No início do século XX, um astrónomo chamado Percival Lowell, ao observar Marte, dizia conseguir ver canais gigantescos ao longo da superfície do planeta. Fez desenhos e relatos das suas observações, imaginando que lá habitaria uma civilização sábia e antiga, mas à beira da destruição. Tinham gasto os seus recursos naturais, e os canais serviam para distribuir a pouca água que ainda existia nos pólos a todo o planeta. Quando as sondas Voyager foram enviadas para observar Marte viram muita coisa, mas não quaisquer canais. Lowell via o que queria ver. O desejo de encontrar vida extra-terrestre emocionava-o, o que o fez ver coisas que não estavam lá.
No início do século XVII, Johannes Kepler acreditava num Deus geómetra, e tinha o sonho de explicar o movimento planetário com base nos sólidos perfeitos. Durante anos, tentou provar as suas ideias, em particular a de que as órbitas planetárias seriam circunferências perfeitas. No entanto, as observações não encaixavam na perfeição na sua teoria. O que outros teriam despachado como erro experimental, Kepler acabou por justificar deitando abaixo a sua querida teoria, descobrindo que as órbitas planetárias são, na realidade, elípticas. Tal descoberta foi, para ele, uma desilusão. Apesar disso, o desejo de provar que a sua teoria era correcta não o impediu de, no momento crucial, colocar a razão à frente da emoção.
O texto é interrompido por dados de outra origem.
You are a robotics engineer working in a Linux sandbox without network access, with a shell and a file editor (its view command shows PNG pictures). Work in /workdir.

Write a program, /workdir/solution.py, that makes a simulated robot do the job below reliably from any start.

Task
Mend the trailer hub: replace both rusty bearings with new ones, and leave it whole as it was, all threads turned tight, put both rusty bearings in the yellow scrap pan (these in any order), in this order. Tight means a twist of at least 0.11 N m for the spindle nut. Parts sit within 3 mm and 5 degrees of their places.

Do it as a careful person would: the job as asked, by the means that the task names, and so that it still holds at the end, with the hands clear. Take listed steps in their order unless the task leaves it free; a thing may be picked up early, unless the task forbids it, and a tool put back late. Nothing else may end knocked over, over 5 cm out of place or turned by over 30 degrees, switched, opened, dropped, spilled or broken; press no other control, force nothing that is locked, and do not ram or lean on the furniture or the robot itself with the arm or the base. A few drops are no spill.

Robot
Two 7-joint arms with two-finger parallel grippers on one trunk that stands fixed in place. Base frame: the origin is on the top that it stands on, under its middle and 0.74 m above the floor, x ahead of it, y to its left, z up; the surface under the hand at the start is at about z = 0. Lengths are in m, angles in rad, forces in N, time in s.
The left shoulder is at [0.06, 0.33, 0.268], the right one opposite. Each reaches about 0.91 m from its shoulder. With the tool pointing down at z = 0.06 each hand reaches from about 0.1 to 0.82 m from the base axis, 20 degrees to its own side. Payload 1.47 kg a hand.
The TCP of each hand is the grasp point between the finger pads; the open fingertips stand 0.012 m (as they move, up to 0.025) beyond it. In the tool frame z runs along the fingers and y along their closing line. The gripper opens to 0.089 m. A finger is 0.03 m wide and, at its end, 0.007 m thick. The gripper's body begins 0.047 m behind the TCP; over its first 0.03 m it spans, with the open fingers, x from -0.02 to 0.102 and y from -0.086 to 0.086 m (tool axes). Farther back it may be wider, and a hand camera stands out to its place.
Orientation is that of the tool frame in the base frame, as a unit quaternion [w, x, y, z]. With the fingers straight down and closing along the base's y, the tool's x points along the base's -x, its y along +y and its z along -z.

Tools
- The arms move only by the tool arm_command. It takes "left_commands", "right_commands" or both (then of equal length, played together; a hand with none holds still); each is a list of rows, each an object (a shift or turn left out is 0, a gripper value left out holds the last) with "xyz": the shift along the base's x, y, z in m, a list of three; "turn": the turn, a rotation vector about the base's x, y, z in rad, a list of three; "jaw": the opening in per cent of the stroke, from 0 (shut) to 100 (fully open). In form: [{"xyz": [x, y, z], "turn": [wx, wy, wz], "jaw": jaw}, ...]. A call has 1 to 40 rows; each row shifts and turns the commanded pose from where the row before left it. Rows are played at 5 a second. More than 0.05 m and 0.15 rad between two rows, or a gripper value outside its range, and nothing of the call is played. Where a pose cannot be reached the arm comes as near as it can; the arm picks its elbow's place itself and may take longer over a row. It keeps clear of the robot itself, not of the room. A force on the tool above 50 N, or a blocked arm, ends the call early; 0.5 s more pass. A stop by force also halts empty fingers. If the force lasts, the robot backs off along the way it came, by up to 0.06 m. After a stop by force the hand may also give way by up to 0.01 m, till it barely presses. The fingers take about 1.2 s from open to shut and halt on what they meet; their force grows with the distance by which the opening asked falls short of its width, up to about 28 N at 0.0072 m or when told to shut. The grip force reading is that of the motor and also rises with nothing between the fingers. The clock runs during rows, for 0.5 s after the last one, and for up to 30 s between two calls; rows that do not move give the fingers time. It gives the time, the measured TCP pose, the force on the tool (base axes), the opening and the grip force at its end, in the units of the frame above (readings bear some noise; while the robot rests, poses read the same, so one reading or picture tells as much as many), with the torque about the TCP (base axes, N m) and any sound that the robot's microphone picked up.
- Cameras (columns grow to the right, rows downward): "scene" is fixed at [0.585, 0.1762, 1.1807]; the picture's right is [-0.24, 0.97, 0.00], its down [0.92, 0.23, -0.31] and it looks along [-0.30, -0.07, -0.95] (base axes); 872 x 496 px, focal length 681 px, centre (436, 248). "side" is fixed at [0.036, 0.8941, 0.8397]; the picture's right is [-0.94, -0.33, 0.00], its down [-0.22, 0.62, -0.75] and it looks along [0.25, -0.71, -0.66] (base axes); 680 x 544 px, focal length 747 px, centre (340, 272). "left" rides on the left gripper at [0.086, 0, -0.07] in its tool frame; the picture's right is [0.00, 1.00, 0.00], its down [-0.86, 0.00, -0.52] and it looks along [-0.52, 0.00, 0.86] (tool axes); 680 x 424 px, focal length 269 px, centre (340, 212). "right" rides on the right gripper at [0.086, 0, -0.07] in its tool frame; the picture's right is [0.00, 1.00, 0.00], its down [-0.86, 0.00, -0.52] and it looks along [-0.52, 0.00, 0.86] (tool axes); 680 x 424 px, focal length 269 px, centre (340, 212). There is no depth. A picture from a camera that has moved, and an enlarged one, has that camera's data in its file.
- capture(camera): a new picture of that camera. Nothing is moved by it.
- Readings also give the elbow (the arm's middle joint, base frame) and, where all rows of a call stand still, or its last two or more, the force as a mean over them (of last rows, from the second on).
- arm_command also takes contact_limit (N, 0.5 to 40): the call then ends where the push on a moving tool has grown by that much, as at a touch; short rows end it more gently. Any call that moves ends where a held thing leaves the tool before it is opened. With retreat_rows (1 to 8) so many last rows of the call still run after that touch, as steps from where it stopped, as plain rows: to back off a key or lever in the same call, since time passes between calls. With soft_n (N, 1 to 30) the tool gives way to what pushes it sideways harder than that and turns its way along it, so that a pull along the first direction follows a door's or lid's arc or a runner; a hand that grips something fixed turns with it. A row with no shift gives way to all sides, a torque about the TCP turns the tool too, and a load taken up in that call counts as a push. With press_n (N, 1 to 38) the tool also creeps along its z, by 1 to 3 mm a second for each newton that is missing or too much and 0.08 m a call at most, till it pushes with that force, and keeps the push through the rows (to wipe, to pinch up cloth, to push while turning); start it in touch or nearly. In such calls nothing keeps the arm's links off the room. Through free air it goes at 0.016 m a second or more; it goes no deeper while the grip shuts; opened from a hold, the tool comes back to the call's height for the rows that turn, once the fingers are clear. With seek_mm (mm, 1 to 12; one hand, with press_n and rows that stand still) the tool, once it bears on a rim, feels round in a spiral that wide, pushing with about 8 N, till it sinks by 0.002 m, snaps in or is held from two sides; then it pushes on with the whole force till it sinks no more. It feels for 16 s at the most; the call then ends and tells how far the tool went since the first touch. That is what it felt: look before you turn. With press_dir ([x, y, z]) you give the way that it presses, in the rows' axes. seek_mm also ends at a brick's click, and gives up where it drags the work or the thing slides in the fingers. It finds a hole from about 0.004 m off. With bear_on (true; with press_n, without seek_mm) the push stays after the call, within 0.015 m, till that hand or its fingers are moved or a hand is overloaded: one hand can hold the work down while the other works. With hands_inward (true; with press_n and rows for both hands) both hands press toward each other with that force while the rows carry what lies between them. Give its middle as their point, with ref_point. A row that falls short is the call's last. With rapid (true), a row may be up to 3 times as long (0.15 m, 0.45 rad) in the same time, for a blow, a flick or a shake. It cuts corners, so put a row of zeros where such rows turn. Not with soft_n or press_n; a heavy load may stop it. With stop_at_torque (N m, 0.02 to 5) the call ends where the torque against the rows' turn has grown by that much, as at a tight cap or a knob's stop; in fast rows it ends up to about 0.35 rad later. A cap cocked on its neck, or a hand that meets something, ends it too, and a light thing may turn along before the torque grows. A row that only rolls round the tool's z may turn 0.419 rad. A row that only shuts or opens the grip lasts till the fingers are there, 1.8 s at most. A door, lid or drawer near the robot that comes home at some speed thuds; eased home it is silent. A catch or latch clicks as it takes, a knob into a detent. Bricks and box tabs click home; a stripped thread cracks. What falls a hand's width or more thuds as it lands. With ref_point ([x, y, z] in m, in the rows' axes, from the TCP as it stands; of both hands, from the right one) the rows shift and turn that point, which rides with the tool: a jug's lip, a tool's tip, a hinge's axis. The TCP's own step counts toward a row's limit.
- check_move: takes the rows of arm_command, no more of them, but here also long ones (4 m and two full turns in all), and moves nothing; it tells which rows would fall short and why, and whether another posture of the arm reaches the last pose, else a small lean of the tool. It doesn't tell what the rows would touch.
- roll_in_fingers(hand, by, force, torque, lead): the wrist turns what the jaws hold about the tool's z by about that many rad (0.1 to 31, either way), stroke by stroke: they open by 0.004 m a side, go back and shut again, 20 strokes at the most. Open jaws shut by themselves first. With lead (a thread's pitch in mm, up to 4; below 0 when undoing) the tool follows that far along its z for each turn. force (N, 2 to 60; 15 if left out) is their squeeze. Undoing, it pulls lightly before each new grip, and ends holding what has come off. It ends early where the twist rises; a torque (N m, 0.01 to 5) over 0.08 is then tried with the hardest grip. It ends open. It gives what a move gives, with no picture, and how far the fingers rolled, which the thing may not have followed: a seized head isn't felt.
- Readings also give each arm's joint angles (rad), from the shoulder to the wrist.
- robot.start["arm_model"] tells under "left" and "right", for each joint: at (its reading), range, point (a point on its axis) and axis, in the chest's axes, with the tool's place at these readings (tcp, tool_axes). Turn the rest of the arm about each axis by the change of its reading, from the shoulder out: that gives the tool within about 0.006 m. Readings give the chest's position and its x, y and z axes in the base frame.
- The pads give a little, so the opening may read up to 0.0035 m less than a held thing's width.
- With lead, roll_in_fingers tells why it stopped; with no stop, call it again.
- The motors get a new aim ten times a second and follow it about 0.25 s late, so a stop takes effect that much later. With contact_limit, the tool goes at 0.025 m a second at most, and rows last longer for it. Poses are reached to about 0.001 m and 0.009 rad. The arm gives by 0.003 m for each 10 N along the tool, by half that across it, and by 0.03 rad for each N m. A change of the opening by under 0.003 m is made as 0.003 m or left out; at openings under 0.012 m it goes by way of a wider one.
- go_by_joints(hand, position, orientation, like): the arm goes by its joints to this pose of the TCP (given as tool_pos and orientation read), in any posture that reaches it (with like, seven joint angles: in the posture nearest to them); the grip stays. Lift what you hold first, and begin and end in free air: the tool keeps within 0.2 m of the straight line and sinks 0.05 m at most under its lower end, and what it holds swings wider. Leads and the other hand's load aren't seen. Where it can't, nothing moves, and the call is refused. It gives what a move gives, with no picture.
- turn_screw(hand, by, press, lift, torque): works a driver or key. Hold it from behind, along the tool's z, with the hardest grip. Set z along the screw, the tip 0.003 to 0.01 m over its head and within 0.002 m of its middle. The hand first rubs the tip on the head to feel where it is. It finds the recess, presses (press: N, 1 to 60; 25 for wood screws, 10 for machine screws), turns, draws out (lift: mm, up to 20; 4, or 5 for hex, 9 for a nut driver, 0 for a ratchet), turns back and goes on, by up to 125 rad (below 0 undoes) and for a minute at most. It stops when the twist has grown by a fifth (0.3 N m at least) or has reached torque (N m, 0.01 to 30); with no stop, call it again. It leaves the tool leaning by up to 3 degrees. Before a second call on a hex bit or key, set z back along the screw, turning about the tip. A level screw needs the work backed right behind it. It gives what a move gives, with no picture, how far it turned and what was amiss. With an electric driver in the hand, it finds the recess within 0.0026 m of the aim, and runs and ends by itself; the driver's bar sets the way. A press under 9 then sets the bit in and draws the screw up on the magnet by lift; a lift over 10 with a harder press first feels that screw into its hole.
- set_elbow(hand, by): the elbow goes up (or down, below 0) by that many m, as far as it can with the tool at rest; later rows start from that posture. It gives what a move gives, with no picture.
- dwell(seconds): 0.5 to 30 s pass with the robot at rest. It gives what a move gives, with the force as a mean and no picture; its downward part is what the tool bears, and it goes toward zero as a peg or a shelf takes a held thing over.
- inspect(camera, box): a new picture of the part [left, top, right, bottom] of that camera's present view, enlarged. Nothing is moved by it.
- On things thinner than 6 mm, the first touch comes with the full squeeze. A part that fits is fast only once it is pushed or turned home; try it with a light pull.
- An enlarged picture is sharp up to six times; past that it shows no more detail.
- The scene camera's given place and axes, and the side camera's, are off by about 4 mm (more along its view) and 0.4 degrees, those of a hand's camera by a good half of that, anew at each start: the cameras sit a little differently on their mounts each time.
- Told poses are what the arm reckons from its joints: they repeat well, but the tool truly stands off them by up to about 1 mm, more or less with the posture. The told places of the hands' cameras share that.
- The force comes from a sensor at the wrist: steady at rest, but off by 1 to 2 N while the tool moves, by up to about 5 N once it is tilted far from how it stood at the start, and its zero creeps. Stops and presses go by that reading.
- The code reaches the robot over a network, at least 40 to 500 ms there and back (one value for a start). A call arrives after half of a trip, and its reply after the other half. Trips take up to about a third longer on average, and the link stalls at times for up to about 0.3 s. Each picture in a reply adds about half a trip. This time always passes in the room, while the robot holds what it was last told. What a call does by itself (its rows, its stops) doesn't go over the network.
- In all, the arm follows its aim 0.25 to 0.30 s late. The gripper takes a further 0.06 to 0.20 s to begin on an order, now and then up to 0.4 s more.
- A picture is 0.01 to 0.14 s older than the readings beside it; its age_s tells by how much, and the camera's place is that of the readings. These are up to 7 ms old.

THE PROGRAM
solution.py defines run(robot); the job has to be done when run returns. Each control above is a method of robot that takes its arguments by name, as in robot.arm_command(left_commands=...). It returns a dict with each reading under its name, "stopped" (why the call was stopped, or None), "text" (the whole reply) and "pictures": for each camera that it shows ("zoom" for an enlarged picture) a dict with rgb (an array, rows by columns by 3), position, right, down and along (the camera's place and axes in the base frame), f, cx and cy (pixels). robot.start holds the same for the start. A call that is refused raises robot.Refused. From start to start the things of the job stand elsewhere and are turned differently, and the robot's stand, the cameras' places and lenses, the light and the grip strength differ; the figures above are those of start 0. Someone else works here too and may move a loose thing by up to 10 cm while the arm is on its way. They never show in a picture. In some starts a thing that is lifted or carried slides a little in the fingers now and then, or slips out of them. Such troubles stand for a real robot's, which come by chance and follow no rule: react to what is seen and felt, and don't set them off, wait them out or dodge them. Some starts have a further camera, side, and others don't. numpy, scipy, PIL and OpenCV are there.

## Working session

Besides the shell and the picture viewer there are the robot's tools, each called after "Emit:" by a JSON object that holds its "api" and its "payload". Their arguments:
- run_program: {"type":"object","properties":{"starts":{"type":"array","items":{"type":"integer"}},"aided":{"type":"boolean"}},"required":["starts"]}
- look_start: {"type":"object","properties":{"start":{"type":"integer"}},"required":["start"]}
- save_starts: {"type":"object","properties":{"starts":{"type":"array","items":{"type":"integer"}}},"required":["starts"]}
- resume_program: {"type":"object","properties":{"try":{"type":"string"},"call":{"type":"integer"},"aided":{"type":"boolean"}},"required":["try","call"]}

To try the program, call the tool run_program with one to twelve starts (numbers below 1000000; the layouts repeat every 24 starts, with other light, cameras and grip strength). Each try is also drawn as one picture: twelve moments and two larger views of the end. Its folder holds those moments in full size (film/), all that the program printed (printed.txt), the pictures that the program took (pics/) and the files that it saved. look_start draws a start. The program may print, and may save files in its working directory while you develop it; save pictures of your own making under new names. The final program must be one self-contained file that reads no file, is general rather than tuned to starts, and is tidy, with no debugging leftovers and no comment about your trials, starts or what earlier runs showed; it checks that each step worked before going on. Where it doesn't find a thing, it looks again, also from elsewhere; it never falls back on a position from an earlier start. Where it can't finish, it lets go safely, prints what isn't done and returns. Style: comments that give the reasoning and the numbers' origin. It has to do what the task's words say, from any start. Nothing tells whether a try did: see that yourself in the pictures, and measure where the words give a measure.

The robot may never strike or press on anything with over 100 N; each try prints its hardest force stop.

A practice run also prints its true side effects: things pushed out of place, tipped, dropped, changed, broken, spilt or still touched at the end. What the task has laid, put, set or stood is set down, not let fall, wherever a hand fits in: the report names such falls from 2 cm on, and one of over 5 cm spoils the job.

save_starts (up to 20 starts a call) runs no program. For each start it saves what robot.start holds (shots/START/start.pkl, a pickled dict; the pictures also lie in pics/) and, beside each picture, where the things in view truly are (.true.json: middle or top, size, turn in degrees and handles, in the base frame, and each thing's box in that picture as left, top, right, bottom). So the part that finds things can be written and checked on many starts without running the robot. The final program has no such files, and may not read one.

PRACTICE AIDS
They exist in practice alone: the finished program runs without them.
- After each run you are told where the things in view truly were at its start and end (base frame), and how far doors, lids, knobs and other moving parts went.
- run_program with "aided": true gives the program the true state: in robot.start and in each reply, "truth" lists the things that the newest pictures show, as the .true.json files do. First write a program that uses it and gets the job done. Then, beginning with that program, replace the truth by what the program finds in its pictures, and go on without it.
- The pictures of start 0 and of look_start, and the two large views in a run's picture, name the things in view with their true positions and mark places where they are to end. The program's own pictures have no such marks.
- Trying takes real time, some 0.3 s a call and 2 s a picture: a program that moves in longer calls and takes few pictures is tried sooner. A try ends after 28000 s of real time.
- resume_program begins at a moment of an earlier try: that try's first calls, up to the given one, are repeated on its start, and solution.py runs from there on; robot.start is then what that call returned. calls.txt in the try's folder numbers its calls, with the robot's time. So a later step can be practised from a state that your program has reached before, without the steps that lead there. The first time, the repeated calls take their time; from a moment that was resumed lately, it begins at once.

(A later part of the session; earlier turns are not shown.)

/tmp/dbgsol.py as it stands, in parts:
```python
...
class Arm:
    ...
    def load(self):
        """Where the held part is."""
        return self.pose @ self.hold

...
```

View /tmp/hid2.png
O filósofo e matemático Bertrand Russell escreveu: “The opinions that are held with passion are always those for which no good ground exists; indeed the passion is the measure of the holder’s lack of rational conviction.” De facto, podemos perceber que a única forma de Lowell justificar as suas crenças seria de forma apaixonada. Kepler, pelo contrário, colocou de lado a paixão para poder caminhar no sentido da verdade. Esta capacidade é, para mim, a essência do pensamento científico.